Pour les investisseurs, cette combinaison est importante : une perturbation énergétique prolongée peut à la fois peser sur la croissance et alimenter l’inflation. L’or tend à bénéficier de la recherche d’une réserve de valeur traditionnelle en période de tensions géopolitiques. Il peut aussi profiter d’anticipations de politique monétaire moins restrictive, puisqu’il ne verse pas d’intérêts. Des épisodes précédents ont montré que le métal progressait lorsque la baisse du pétrole et des rendements du Trésor américain réduisait les anticipations de nouvelles hausses de taux de la Réserve fédérale.
Le deuxième facteur est venu du marché obligataire américain. Le département du Trésor a annoncé qu’il allait au moins doubler la taille de ses opérations de rachat destinées à soutenir la liquidité des titres nominaux à longue échéance : le plafond passerait de 2 à au moins 4 milliards de dollars par opération. La mesure concerne les segments à 10-20 ans et à 20-30 ans et doit entrer en vigueur le 9 septembre 2026.

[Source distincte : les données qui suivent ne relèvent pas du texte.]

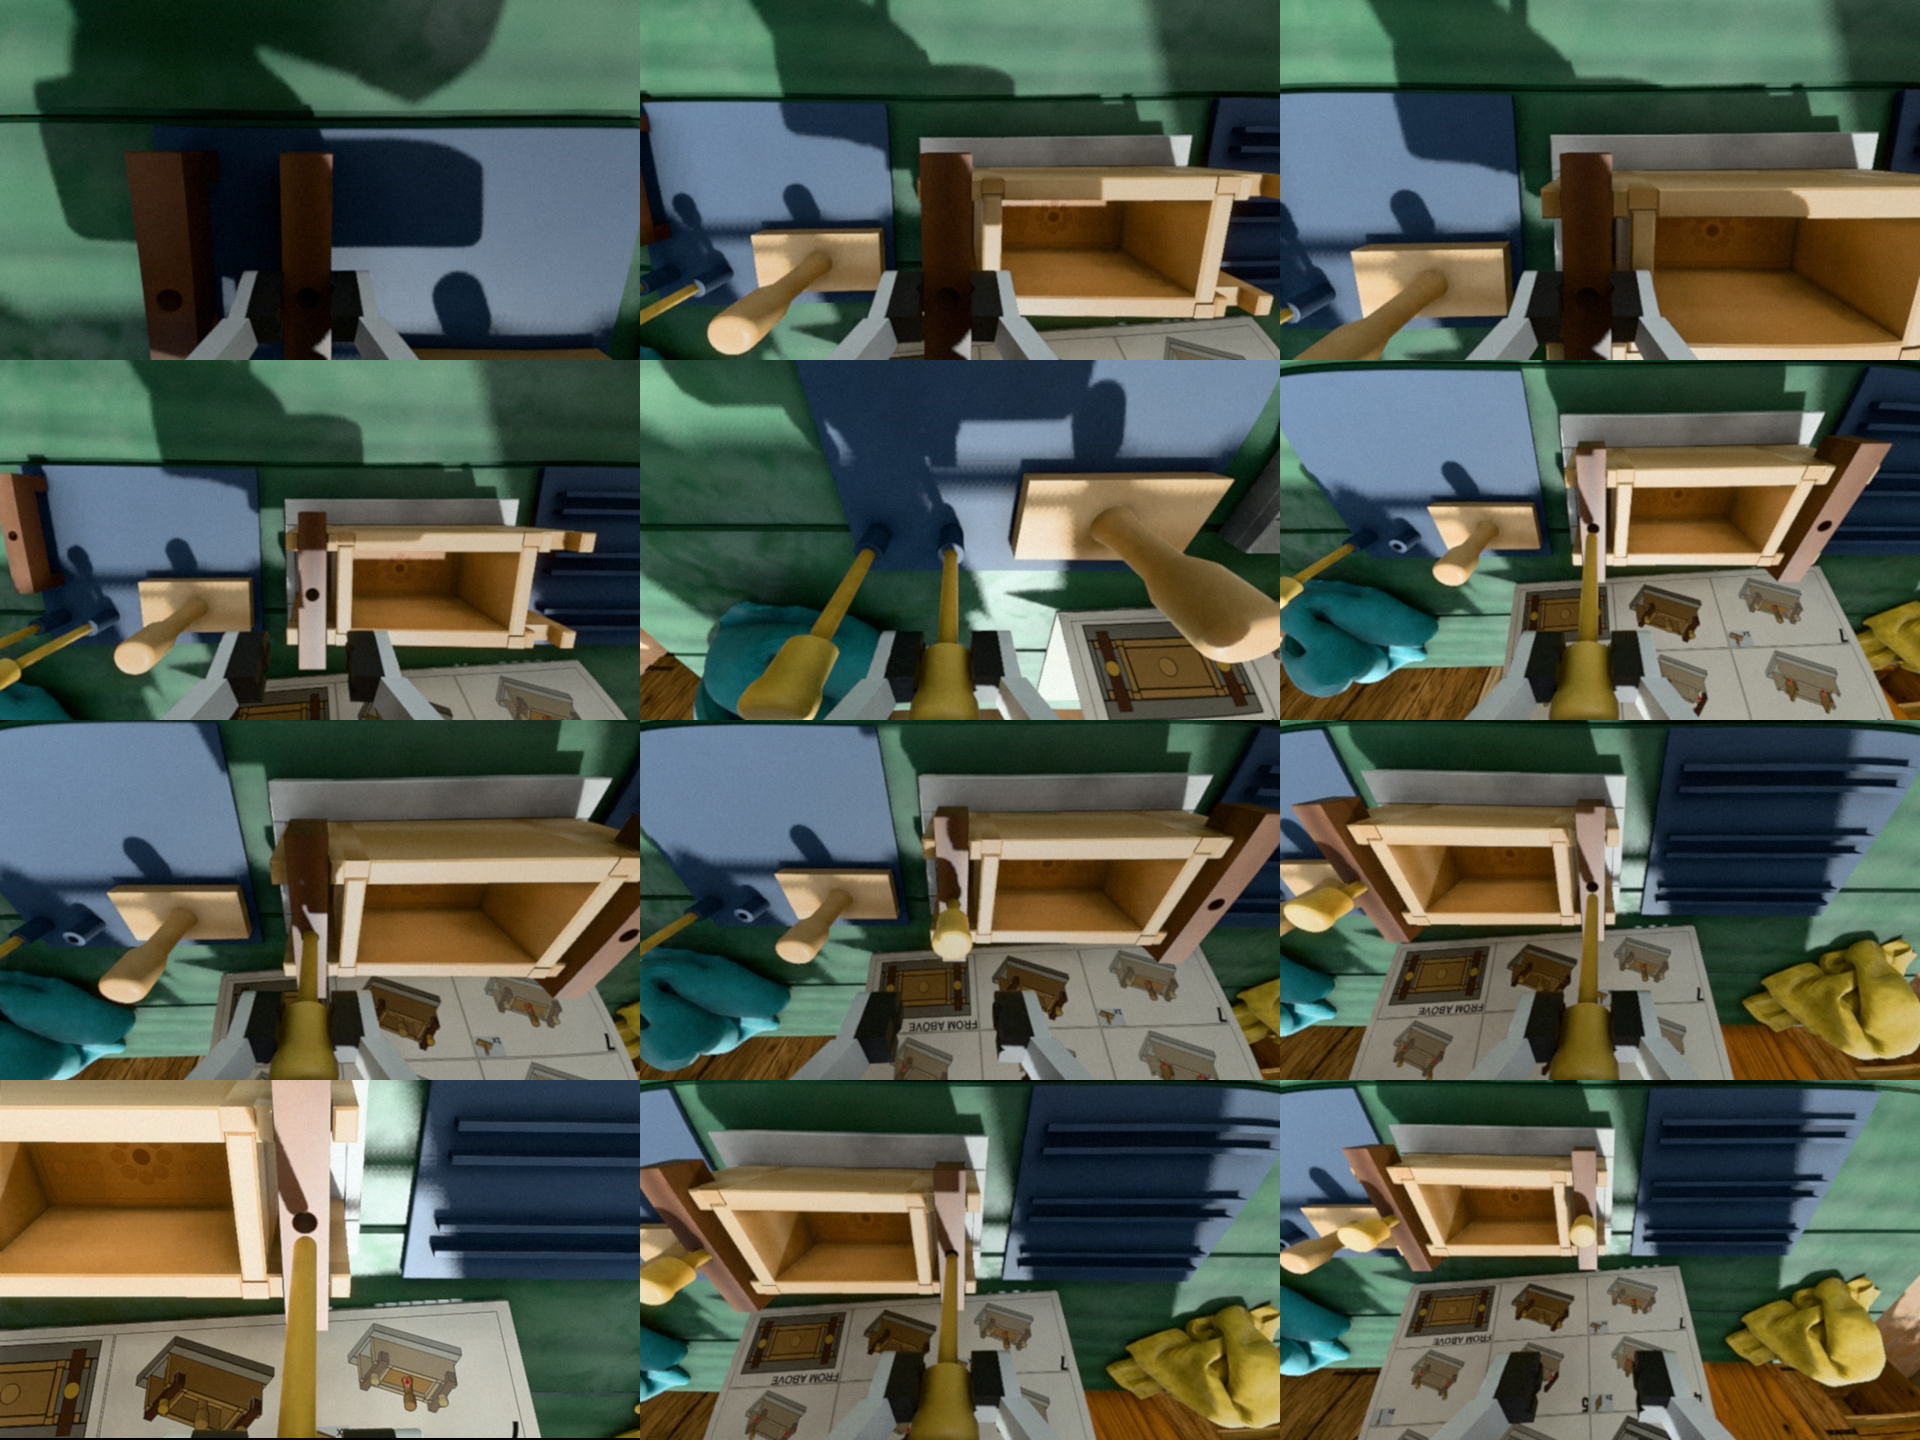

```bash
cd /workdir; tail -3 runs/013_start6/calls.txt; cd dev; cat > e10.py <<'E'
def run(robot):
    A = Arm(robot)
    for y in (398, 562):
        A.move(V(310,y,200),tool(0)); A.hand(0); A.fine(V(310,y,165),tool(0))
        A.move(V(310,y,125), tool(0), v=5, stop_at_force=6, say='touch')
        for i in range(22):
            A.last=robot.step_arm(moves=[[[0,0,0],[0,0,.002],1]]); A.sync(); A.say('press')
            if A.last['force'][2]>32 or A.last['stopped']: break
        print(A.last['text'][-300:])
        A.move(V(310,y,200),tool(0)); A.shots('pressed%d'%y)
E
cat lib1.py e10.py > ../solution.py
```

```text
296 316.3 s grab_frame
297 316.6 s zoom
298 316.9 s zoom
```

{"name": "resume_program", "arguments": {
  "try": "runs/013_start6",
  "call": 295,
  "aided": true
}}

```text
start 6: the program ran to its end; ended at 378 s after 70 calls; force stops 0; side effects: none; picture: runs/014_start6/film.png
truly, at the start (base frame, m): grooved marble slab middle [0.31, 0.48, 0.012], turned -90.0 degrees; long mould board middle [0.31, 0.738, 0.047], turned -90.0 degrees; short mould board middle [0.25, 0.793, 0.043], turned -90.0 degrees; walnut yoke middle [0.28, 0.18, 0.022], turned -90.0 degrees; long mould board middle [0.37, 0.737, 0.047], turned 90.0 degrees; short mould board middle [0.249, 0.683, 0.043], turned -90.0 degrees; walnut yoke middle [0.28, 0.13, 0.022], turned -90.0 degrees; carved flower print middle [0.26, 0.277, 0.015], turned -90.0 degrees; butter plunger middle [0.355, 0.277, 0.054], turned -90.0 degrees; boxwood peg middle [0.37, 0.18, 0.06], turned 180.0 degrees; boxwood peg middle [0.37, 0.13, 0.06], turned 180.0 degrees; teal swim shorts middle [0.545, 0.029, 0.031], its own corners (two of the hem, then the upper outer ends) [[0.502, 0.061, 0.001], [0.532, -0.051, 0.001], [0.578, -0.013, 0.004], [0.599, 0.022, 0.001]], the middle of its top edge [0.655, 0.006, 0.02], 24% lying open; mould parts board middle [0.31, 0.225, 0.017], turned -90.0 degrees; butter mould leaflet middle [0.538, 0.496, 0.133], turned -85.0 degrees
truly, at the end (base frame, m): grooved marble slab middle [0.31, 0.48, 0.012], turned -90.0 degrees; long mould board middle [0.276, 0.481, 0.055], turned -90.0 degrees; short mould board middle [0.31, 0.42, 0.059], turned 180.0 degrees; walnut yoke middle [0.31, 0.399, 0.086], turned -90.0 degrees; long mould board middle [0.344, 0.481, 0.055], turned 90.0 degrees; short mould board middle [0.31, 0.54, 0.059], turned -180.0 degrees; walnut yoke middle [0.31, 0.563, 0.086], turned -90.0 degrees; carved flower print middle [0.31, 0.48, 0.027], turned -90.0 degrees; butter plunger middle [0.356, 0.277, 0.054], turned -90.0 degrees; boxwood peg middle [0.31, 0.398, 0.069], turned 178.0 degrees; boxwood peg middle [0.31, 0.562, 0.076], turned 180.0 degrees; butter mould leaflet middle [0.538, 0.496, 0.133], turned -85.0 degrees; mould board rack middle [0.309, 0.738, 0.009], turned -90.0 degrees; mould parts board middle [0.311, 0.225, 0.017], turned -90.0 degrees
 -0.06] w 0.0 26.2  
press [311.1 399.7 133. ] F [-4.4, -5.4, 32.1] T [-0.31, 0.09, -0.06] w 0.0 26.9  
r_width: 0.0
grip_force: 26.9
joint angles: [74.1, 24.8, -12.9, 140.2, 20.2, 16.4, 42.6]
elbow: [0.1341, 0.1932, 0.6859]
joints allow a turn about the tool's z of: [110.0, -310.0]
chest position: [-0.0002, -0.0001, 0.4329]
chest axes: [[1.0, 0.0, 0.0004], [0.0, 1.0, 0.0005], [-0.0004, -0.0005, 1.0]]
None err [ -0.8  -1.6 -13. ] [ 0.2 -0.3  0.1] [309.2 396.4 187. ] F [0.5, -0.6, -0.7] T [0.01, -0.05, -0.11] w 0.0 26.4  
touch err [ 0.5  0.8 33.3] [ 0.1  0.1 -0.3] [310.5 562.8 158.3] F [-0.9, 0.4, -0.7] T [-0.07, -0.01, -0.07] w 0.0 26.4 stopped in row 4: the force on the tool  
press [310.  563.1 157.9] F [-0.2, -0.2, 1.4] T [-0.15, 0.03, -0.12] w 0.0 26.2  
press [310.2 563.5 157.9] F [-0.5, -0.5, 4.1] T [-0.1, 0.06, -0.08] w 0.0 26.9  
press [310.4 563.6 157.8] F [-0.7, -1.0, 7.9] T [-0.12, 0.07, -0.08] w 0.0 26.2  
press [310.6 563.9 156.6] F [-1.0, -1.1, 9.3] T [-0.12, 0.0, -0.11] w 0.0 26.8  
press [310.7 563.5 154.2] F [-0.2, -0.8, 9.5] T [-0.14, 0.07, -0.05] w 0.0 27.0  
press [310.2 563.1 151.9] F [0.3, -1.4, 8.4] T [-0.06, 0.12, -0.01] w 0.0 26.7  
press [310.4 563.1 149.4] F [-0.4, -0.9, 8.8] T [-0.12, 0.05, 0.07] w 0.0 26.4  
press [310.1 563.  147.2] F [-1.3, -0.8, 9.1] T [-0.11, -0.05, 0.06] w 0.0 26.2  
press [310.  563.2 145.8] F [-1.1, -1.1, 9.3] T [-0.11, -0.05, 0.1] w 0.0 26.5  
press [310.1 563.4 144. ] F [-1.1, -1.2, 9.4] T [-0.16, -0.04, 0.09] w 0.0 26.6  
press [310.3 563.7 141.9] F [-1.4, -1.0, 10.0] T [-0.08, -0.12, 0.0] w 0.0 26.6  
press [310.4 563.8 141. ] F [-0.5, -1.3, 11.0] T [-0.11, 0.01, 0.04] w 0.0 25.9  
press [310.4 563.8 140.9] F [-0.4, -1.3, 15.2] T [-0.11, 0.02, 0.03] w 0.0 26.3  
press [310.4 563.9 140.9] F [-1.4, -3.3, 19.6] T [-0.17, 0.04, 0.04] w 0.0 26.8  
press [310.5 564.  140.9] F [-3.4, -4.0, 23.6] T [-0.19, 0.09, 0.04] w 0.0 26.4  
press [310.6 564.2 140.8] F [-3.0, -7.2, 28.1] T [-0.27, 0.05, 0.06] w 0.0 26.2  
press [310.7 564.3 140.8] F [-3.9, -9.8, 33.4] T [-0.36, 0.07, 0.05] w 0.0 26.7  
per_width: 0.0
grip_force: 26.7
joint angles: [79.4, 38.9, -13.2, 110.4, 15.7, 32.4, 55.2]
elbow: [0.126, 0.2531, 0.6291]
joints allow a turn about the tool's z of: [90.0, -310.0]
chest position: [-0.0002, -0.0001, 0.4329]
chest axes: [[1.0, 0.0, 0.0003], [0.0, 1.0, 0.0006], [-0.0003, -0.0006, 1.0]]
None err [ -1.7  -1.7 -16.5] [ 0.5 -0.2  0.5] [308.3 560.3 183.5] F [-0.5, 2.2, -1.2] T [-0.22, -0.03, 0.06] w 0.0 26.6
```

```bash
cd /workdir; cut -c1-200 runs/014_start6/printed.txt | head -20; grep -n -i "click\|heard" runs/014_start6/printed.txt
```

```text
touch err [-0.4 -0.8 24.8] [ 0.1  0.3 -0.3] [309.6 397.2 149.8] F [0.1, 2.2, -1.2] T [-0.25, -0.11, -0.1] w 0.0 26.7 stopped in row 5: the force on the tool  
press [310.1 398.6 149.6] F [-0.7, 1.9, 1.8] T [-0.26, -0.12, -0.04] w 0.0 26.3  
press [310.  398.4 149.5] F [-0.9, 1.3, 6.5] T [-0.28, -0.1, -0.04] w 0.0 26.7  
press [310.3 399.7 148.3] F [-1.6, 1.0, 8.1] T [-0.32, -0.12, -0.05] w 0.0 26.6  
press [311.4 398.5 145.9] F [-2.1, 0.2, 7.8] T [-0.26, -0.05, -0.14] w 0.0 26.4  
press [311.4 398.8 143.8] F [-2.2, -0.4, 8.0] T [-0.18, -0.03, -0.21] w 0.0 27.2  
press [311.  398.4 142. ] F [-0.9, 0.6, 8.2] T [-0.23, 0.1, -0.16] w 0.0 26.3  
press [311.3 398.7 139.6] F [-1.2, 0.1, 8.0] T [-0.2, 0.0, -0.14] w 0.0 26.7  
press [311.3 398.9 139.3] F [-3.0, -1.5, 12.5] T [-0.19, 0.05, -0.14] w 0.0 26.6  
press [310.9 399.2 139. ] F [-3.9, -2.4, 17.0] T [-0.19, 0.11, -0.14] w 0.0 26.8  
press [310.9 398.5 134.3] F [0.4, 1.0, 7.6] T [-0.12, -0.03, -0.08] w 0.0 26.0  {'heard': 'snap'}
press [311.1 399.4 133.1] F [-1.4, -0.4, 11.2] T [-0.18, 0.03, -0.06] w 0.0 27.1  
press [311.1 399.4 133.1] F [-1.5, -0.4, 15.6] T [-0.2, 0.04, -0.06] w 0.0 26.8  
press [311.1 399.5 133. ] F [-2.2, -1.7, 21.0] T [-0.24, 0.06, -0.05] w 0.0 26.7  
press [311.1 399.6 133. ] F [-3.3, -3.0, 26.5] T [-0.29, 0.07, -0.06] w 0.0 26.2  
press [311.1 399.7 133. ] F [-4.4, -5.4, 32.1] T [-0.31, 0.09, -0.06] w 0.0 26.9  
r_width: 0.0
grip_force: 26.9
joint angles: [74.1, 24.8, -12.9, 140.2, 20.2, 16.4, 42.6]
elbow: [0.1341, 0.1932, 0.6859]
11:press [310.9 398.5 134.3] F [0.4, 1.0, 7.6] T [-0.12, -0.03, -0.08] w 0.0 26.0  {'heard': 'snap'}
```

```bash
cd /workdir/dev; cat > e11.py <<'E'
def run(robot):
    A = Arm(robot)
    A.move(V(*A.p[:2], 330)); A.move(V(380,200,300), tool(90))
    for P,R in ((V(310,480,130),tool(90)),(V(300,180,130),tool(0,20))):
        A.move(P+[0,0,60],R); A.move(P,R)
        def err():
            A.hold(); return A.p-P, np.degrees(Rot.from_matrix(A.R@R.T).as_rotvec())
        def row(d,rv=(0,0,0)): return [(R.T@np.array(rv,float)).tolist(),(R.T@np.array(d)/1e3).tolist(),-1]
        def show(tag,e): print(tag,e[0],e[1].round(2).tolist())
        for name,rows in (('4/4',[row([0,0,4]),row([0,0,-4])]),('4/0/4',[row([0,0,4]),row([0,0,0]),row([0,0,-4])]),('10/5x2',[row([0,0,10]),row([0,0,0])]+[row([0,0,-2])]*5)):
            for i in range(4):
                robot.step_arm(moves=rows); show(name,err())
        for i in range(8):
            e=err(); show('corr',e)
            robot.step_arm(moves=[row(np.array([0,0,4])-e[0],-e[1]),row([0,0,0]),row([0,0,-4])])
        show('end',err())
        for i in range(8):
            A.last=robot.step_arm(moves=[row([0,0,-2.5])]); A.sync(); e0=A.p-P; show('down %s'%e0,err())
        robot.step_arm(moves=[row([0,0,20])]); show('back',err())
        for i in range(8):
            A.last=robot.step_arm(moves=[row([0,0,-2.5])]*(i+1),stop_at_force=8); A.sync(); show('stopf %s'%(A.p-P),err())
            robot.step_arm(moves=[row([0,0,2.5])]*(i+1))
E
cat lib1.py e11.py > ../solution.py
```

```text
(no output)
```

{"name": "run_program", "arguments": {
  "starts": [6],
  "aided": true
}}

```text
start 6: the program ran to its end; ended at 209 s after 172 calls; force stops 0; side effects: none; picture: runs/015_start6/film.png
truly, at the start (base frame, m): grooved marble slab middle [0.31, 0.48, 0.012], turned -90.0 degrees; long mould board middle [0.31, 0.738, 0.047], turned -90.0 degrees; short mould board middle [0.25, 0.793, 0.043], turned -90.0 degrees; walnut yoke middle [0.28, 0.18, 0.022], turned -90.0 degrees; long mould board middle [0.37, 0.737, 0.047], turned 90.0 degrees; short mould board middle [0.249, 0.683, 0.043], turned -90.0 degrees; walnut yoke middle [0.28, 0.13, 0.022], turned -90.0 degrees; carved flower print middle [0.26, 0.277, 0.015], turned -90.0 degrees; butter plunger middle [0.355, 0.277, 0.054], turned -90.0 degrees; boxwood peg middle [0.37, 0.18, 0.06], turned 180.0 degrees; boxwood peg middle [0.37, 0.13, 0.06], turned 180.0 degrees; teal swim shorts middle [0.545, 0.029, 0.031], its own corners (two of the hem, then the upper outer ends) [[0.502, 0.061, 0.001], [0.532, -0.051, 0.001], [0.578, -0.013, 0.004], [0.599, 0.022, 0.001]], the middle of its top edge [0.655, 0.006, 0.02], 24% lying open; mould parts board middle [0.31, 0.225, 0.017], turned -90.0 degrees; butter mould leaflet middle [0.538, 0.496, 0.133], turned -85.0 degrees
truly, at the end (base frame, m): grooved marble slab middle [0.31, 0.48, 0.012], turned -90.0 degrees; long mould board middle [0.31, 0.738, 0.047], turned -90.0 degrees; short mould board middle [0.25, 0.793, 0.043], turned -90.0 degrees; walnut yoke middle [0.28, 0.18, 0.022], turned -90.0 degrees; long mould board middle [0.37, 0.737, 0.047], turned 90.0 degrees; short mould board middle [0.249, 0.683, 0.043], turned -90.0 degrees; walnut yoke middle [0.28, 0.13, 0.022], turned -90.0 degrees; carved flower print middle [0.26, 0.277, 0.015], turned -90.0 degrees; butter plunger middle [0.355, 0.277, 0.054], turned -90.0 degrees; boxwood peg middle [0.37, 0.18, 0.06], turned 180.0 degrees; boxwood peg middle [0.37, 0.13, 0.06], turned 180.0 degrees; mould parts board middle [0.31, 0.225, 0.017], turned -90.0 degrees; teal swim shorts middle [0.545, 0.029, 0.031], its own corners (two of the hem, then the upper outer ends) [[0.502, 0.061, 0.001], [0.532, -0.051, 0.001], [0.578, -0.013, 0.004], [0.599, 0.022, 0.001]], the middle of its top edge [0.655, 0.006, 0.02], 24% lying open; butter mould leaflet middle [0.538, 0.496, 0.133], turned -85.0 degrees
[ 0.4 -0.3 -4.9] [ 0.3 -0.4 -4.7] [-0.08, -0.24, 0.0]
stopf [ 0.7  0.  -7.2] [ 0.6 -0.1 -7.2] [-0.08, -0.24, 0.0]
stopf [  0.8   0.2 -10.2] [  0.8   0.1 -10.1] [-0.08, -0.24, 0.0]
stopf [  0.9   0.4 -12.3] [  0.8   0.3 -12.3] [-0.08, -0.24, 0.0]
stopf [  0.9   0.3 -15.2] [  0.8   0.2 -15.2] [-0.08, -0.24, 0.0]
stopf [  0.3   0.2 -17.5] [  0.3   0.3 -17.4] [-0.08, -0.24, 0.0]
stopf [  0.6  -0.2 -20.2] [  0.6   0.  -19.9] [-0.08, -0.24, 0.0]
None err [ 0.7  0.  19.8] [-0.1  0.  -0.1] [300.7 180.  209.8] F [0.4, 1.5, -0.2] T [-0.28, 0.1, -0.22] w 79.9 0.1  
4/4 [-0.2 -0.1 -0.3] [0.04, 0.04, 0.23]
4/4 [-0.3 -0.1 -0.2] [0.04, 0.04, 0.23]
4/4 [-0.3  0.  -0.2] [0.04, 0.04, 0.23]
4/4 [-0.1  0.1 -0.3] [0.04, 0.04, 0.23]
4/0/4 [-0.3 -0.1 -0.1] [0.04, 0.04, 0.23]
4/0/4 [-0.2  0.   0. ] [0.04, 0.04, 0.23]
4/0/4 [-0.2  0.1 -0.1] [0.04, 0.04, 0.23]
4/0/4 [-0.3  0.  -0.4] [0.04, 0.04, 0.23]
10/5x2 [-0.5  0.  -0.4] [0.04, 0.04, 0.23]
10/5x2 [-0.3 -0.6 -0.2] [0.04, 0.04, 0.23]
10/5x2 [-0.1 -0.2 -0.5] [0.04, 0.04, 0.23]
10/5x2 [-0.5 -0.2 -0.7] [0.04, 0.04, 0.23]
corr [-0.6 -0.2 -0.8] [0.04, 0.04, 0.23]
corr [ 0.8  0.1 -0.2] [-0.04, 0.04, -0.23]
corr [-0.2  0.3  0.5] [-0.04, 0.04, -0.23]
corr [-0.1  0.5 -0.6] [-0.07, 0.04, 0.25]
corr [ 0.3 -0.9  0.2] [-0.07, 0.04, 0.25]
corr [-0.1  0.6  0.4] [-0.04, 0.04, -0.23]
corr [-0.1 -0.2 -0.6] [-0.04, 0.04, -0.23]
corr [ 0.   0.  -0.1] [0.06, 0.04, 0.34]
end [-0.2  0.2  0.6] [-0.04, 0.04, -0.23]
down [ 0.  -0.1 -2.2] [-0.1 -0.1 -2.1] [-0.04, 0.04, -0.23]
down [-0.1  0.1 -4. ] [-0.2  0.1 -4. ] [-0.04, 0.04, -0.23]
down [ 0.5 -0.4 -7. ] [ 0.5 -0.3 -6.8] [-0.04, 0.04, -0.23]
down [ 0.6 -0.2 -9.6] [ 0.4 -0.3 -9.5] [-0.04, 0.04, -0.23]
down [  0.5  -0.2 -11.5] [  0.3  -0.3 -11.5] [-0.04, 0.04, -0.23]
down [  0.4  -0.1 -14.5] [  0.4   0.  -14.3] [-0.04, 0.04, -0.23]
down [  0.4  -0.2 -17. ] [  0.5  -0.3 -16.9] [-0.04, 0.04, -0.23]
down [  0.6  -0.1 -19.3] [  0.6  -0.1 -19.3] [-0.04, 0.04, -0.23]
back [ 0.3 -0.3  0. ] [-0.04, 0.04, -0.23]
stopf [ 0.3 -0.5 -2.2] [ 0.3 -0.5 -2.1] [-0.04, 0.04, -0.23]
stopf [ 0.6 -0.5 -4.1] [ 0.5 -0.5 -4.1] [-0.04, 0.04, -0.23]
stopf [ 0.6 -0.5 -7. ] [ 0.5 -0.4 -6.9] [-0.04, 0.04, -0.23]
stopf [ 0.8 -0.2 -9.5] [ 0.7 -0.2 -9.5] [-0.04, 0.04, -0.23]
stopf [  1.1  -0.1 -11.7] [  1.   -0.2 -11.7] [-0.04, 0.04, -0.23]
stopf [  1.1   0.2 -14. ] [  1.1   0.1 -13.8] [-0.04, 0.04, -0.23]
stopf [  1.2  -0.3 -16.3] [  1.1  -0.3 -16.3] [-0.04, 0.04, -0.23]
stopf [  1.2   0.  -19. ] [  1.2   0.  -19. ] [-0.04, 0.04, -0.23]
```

Cette annonce a immédiatement réduit la pression sur la partie longue de la courbe des taux américaine. Selon Reuters, le rendement de l’emprunt à 30 ans a reculé de près de 10 points de base, à 5,188 %, avant de reprendre une partie de sa baisse. D’autres analyses ont présenté cette mesure comme un soutien ponctuel à la liquidité, et non comme une solution aux problèmes budgétaires et inflationnistes qui maintiennent les rendements à des niveaux élevés.
Des rendements à long terme plus faibles diminuent le coût d’opportunité de la détention d’or. Ils soutiennent également les actifs dont la valorisation est sensible aux taux d’actualisation et aux conditions de liquidité. Cela aide à comprendre pourquoi le bitcoin a pu progresser en même temps que le métal jaune, alors que leurs profils de risque et leurs bases d’investisseurs restent très différents.
Le bitcoin n’est pas une valeur refuge classique. Contrairement à l’or, il possède une histoire relativement courte en tant que couverture de crise et peut se comporter comme un actif risqué très volatil lorsque les investisseurs réduisent leur exposition aux positions spéculatives.
Dans cet épisode, sa hausse s’interprète mieux comme la réaction à plusieurs signaux qui se chevauchent : la demande pour des actifs rares ou indépendants des États, l’amélioration des conditions de financement à long terme et le retour de l’appétit pour le risque après la baisse des rendements du Trésor. Un point de marché publié au même moment situait le bitcoin autour de 69 503 dollars et l’or autour de 4 580 dollars.
Cette lecture explique aussi pourquoi le mouvement pourrait rester fragile. Si la hausse du pétrole alimentée par le conflit pousse les investisseurs à anticiper un nouveau resserrement de la Réserve fédérale, les rendements pourraient repartir à la hausse et peser sur les deux actifs, en particulier sur le bitcoin. L’or pourrait conserver un soutien lié à la couverture géopolitique, tandis que le bitcoin serait davantage exposé à un retournement de la liquidité et du sentiment de risque.
Le Comité fédéral de l’open market, l’organe de la Réserve fédérale chargé de fixer les taux directeurs, a voté par 9 voix contre 3 le maintien de la fourchette des taux des fonds fédéraux entre 3,5 % et 3,75 %. Les trois dissidents préféraient une hausse de 25 points de base. Les minutes ont également montré que de nombreux responsables jugeaient un nouveau resserrement nécessaire si l’inflation ne ralentissait pas.
Ce n’était donc pas un contexte uniformément favorable aux deux actifs. Des taux plus élevés augmentent généralement le coût de détention de l’or et peuvent réduire la demande pour les actifs spéculatifs. Mais les marchés réagissaient aussi à des données économiques contrastées, à des anticipations moins fermes concernant certaines futures hausses de taux et au recul immédiat des rendements à long terme.
Le signal global était ainsi partagé : l’inflation et le conflit encourageaient la recherche de couverture, tandis que la baisse des rendements apportait un soutien à court terme aux actifs alternatifs.
Les variables déterminantes sont celles qui permettront de savoir si le choc est temporaire ou durable :
La conclusion la plus solide est que l’or et le bitcoin ont progressé ensemble parce qu’un même choc de marché a produit à la fois une demande défensive et un effet de soutien temporaire lié aux taux. L’or a été la couverture géopolitique et inflationniste la plus évidente. La hausse du bitcoin reflétait plutôt la demande pour les actifs alternatifs, l’amélioration de la liquidité et un regain d’appétit pour le risque. Elle ne constitue donc pas la preuve que le bitcoin est devenu un substitut stable à l’or.